Nel 1898 il club vide un significativo incremento dei soci e dei giocatori, cosa che richiese lo spostamento della sede presso un locale di via Piazzi 4. Quello fu il momento da cui si può iniziare a parlare di Juventus come squadra di calcio a tutti gli effetti. Il 15 marzo dello stesso anno fu fondata la F.I.F. (Federazione Italiana Foot-Ball, con Edoardo Bosio come primo presidente) in seguito divenuta Federazione Italiana Giuoco Calcio. Per ragioni sconosciute la Juventus non si iscrisse all’associazione e quindi non poté partecipare al primo campionato italiano di calcio che si svolse l’8 maggio di quello stesso anno a Torino tra quattro squadre: Foot-Ball Club Torinese, Genoa, Società Ginnastica e International Foot-Ball Club Torino.

Nel 1899 la società assunse il nome di Foot-Ball Club Juventus. Gli incontri di quell’anno si svolsero in prevalenza in Piazza d’Armi, località Crocetta. La squadra ricevette anche i primi inviti da Alessandria, Milano e Genova, e fu la prima squadra ad ospitare a Torino una squadra straniera: il Montriond di Losanna. Ben presto il prestigi della società crebbe e la squadra acquisì il diritto di giocare al Velodromo Umberto I (all’epoca uno dei più prestigiosi campi sportivi di Torino).

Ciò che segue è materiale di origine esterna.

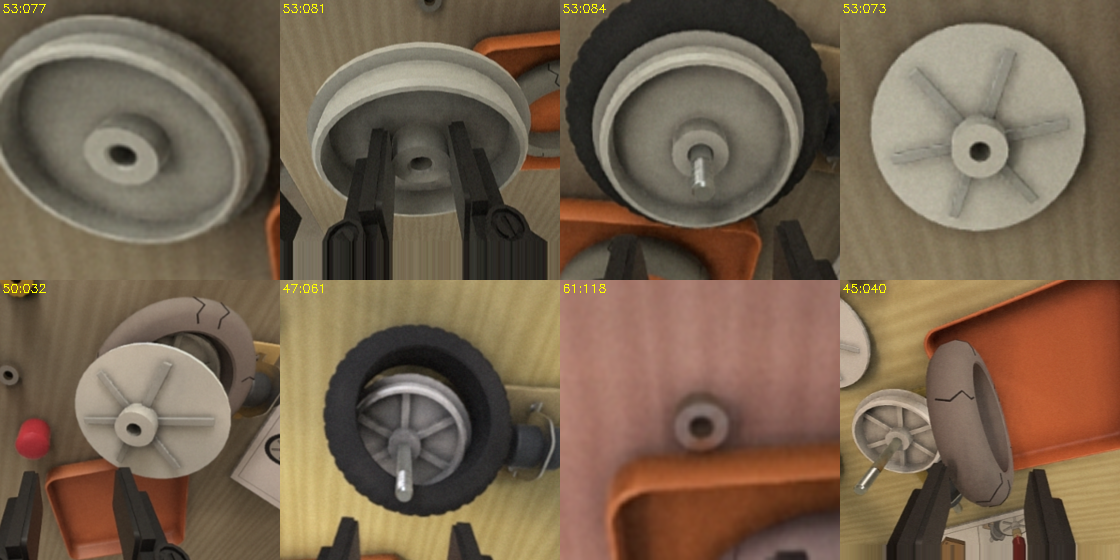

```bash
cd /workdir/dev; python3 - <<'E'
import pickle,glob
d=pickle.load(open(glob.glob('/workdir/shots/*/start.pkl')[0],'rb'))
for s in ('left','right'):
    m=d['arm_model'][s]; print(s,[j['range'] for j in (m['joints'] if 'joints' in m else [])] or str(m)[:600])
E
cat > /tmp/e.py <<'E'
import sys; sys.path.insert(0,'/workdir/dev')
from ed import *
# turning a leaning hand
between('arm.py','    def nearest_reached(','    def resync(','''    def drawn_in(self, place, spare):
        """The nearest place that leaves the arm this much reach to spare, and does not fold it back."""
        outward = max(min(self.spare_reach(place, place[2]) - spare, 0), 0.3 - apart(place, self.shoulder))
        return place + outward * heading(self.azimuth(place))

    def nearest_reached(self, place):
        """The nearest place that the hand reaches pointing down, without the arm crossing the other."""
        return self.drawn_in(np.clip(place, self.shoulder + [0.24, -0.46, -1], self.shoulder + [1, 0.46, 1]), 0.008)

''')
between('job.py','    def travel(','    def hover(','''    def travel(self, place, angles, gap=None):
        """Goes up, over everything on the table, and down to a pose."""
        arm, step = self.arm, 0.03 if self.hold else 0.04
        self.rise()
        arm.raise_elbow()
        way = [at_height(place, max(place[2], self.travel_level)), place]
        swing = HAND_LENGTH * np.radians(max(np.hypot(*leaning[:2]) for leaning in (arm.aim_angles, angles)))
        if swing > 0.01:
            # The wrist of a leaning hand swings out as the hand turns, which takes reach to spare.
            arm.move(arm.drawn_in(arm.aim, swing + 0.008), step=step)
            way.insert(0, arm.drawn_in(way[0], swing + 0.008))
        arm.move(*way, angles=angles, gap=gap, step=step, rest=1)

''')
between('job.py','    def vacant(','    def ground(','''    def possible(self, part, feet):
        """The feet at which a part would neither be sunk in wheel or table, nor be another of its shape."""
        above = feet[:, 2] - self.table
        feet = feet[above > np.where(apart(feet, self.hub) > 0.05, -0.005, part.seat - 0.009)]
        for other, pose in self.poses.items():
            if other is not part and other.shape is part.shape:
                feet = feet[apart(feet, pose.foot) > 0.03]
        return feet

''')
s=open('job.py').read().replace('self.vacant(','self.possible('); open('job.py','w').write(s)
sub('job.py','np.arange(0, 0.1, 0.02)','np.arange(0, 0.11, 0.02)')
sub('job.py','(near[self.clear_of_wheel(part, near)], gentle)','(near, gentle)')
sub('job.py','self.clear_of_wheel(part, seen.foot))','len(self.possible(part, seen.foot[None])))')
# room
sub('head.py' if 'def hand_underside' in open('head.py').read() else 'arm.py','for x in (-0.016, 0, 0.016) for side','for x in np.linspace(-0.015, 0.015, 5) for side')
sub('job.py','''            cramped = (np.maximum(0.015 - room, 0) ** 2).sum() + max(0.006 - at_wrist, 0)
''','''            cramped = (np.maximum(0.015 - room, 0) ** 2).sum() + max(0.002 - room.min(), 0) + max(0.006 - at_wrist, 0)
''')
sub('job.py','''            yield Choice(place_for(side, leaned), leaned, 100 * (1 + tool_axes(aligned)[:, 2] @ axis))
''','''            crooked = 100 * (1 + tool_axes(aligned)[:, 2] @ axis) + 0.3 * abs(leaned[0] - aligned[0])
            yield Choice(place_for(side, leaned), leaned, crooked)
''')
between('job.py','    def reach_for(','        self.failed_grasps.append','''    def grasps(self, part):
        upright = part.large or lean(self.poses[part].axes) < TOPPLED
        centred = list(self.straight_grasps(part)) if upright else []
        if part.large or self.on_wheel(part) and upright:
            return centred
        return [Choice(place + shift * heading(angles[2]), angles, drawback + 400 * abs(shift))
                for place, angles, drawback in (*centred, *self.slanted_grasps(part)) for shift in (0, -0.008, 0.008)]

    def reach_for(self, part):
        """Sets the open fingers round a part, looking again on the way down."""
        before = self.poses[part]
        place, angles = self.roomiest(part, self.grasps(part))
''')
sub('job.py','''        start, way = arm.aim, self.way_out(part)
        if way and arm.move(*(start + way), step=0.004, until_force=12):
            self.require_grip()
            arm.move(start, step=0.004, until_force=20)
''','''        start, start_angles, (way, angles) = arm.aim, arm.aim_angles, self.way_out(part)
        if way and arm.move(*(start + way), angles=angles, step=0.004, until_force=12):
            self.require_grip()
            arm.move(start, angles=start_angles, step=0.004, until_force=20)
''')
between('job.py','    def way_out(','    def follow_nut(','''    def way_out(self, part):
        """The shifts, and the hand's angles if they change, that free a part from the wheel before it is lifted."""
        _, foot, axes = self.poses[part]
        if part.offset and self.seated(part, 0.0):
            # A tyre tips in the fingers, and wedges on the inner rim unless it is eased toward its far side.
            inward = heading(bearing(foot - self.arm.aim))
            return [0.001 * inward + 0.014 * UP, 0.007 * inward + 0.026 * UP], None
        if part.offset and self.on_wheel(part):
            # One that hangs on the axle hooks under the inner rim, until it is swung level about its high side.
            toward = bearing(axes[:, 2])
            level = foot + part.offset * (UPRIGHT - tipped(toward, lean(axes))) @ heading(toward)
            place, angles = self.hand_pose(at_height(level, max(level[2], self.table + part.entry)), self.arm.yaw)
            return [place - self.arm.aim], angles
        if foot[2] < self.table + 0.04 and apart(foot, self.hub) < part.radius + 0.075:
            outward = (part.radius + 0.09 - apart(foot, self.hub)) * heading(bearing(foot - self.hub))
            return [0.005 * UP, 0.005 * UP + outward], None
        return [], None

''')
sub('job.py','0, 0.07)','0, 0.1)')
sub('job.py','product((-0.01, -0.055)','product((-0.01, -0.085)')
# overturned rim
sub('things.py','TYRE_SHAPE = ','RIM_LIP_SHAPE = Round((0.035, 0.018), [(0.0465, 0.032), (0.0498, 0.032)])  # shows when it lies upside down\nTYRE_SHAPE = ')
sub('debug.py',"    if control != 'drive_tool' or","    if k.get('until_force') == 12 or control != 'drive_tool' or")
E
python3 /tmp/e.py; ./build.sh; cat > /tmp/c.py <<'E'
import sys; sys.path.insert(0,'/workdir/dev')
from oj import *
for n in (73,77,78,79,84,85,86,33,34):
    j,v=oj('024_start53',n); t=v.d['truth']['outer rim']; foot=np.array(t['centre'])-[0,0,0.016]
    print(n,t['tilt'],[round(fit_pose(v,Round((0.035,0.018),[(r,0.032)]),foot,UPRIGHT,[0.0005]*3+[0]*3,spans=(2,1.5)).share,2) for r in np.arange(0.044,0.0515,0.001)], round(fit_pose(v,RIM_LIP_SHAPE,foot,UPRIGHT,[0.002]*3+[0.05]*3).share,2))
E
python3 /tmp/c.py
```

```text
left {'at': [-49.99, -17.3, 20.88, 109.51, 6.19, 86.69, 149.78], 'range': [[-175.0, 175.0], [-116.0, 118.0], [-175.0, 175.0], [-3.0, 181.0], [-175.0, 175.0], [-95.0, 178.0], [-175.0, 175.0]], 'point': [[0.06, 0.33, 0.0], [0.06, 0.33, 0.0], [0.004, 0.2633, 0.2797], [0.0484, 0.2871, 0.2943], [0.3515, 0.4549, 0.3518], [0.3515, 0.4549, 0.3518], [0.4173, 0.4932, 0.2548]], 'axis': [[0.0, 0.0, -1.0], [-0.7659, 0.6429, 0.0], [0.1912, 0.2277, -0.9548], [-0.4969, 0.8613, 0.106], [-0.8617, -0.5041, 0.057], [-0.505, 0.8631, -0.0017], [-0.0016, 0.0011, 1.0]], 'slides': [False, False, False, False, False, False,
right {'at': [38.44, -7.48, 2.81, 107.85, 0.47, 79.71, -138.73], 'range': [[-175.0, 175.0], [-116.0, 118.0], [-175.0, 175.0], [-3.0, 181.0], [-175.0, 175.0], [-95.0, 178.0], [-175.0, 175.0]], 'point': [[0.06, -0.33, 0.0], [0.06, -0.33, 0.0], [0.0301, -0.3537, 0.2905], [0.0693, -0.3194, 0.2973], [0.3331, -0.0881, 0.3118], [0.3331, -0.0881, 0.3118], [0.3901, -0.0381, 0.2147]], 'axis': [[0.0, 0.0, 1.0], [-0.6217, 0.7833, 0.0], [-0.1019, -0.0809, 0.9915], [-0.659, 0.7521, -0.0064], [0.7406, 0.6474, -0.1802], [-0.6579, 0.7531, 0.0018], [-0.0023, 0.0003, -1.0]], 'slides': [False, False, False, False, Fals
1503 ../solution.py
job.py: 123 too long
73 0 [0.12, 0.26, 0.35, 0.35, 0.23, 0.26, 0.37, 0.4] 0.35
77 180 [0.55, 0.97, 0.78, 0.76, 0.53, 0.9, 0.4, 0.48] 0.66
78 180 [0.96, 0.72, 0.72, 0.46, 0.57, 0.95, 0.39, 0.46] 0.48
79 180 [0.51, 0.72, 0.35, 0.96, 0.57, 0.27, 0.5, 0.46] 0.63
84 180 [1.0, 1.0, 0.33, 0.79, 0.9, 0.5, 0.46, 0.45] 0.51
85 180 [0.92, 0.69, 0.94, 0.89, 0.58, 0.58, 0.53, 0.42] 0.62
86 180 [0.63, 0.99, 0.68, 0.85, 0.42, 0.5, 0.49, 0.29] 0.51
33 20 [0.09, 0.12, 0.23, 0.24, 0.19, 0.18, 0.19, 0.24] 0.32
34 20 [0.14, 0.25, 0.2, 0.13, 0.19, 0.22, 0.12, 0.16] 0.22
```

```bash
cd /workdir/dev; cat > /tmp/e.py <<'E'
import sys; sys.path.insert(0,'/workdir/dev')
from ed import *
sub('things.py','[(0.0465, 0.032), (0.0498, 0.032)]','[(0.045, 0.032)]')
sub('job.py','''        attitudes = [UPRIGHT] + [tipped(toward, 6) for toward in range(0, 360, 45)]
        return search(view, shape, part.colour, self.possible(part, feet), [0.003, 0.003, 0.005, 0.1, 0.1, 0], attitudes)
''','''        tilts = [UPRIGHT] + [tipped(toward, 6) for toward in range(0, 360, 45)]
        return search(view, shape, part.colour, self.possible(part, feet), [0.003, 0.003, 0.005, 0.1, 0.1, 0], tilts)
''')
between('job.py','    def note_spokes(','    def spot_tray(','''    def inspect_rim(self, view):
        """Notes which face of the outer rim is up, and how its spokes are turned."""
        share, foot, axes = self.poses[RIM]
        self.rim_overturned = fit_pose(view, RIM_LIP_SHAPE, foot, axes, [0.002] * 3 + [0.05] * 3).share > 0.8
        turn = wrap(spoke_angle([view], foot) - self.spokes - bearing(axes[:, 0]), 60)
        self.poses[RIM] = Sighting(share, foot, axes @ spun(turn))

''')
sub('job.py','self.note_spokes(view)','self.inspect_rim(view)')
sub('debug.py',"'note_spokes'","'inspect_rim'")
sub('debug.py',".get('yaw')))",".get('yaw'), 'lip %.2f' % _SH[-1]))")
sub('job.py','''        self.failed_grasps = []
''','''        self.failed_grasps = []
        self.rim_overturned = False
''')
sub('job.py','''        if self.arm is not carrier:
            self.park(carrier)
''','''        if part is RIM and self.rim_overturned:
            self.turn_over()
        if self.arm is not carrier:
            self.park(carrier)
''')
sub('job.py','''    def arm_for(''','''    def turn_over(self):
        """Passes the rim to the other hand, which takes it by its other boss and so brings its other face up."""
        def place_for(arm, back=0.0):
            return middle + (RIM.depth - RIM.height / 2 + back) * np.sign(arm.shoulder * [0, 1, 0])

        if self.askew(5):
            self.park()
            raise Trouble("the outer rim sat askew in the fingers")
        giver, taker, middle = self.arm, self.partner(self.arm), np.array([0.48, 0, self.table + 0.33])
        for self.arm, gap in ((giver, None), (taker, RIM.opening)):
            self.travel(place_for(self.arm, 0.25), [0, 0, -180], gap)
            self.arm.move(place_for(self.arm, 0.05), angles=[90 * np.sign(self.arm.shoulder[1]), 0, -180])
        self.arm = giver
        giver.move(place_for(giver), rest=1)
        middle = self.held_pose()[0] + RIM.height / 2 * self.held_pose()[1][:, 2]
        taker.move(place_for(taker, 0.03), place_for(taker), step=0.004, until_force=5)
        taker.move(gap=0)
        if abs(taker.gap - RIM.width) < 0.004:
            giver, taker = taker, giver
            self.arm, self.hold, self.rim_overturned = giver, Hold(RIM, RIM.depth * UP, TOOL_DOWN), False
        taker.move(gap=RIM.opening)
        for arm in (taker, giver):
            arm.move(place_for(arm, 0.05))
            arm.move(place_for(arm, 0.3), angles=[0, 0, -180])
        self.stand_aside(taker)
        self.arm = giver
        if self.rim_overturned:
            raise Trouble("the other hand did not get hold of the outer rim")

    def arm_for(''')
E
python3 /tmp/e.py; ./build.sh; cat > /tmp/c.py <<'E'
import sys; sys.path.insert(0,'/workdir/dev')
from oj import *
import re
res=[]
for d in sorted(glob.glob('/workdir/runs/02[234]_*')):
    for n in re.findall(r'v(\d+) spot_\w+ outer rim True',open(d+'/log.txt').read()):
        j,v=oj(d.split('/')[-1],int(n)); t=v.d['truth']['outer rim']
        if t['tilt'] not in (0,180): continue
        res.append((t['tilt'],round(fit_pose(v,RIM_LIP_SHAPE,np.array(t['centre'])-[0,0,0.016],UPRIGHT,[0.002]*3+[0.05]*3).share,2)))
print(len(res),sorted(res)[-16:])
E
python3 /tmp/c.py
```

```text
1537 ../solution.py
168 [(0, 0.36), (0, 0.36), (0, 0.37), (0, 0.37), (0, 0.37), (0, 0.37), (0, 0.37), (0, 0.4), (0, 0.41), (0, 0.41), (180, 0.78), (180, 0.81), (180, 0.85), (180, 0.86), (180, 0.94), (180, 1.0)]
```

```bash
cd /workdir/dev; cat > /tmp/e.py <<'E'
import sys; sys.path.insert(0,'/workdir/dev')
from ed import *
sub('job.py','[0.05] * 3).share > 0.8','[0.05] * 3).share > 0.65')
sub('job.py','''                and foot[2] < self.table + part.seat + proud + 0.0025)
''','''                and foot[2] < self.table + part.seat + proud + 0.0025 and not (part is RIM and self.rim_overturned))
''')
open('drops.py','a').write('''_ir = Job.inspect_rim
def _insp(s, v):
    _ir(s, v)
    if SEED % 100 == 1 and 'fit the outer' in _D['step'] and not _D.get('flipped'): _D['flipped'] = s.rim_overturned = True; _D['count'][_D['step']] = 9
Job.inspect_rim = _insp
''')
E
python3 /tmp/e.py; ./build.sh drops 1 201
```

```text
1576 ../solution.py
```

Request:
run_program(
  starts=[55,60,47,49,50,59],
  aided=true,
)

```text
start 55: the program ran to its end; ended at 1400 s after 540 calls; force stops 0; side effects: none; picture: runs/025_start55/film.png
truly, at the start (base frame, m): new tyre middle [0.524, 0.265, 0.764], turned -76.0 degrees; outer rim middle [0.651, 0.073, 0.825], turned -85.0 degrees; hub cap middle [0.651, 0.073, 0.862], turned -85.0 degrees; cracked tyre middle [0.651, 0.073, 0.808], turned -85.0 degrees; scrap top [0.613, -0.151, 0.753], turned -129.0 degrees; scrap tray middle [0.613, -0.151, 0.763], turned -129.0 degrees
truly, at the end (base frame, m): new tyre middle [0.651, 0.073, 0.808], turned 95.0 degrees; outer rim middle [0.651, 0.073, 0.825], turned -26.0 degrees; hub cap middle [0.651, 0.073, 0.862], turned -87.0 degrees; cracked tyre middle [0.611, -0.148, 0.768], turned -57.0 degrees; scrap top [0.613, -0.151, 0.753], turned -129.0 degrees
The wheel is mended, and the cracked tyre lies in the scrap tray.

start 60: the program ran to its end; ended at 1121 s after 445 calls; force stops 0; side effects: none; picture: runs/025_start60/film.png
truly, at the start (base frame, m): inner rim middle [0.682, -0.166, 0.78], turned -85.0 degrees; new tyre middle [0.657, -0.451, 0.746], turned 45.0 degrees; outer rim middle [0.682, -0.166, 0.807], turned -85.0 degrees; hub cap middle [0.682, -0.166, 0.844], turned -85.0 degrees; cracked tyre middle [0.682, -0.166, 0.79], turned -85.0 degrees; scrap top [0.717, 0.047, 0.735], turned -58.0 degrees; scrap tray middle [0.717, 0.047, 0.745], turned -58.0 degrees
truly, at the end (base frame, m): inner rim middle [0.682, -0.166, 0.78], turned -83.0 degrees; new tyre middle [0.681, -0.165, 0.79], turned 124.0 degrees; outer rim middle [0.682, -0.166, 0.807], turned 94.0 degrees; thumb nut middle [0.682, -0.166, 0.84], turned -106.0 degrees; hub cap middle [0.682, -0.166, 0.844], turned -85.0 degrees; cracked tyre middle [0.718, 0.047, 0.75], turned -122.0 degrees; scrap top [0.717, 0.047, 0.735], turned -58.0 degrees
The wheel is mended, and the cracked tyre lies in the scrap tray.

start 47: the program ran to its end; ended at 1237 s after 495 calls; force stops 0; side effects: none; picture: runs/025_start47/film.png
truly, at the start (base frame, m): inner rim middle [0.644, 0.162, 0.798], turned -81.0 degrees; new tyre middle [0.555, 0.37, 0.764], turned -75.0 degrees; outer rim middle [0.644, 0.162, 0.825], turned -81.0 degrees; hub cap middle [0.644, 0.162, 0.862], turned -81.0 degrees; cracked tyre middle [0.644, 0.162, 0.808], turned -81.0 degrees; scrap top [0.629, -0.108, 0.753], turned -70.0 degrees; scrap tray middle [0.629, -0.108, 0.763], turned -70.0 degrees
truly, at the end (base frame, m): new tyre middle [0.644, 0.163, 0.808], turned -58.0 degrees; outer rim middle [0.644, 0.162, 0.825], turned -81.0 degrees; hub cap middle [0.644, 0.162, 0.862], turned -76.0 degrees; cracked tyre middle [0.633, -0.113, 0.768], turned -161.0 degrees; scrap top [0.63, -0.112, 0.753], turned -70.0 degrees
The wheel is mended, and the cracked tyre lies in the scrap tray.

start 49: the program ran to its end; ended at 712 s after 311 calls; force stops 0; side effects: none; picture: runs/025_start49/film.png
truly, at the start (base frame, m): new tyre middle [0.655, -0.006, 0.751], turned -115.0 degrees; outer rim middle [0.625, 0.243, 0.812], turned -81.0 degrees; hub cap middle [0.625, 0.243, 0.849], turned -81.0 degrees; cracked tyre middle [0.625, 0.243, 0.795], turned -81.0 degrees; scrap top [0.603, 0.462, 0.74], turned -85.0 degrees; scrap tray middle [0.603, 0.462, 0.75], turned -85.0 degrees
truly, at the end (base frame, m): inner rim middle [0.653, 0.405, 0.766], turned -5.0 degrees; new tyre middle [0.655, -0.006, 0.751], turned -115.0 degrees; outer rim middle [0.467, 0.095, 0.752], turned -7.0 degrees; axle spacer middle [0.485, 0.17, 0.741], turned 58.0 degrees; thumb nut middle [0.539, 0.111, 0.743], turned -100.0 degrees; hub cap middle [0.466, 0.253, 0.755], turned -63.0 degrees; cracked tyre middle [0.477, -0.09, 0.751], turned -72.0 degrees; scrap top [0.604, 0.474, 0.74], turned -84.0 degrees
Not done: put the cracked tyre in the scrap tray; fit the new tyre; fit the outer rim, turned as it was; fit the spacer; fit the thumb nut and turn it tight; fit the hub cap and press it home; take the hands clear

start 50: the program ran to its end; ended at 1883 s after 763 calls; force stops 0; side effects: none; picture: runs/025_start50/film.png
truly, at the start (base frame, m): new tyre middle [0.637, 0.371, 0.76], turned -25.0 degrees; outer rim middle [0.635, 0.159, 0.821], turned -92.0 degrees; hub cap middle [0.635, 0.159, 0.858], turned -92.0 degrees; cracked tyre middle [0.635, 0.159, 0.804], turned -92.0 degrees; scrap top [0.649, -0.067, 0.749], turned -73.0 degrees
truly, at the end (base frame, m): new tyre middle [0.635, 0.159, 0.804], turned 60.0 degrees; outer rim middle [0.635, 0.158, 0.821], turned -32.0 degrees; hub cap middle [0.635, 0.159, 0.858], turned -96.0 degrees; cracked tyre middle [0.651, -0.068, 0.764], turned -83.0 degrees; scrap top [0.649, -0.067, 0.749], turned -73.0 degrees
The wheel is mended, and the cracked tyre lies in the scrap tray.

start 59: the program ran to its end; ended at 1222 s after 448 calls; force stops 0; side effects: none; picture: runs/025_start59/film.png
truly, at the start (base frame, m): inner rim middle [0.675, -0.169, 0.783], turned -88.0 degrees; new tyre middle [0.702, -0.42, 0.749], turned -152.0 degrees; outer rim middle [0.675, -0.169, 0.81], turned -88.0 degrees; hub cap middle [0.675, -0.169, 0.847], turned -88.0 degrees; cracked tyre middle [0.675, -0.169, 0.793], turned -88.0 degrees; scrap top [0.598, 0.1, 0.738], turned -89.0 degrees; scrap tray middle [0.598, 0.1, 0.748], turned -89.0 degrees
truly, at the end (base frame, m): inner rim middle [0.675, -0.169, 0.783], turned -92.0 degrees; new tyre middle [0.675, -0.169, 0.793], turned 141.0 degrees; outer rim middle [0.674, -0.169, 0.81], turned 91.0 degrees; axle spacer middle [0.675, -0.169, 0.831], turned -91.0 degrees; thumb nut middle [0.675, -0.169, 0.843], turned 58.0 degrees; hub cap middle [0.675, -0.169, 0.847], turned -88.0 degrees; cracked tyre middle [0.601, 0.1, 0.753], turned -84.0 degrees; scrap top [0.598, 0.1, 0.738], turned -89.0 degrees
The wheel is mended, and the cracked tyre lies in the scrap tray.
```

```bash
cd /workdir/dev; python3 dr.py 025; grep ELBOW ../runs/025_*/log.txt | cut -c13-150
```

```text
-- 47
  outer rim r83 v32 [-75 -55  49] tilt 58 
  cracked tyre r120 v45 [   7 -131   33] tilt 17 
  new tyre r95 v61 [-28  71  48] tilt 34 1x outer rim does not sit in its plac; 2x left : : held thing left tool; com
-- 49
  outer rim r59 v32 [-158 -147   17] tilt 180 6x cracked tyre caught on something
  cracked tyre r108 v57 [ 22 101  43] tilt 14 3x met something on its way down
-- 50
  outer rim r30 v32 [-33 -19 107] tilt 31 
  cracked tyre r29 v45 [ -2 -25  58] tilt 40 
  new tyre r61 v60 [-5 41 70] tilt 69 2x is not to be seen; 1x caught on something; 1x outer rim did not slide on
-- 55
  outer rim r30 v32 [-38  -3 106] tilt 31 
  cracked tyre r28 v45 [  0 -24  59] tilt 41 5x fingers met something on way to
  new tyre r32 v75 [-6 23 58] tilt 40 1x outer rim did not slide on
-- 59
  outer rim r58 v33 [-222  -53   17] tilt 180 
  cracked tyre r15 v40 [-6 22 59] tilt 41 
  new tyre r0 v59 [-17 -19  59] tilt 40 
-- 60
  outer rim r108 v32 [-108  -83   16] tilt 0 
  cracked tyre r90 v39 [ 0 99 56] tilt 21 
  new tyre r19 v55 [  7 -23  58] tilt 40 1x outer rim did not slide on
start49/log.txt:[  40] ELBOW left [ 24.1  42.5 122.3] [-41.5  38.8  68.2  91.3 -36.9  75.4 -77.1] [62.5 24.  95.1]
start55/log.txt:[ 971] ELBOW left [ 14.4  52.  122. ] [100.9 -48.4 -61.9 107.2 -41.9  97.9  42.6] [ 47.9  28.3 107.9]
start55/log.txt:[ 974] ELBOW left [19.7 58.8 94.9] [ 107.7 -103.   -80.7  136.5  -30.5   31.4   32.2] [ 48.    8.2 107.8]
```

«Da quell’epoca il nostro scopo sportivo venne più nettamente a precisarsi ed il solo Foot-ball occupò la nostra attività; ed al primitivo nome di Sport Club Juventus fu sostituito l’attuale ‘Foot-ball Club Juventus’ o semplicemente Juventus. Questo nome fu, come vedete ora, veramente fortunato poiché le Società Sportive nostre omonime sono moltissime, ma la vera Juventus è una sola: la nostra».

(Enrico Canfari, Storia del Foot-Ball Club Juventus di Torino, Tipografia Artale, 1915).

La sua prima divisa sociale, nel 1897, prevedeva una camicia bianca e pantaloni «alla zuava», sostituita due anni dopo da una curiosa camicia rosa con papillon, colletto bianco, cravattino e berretto nero.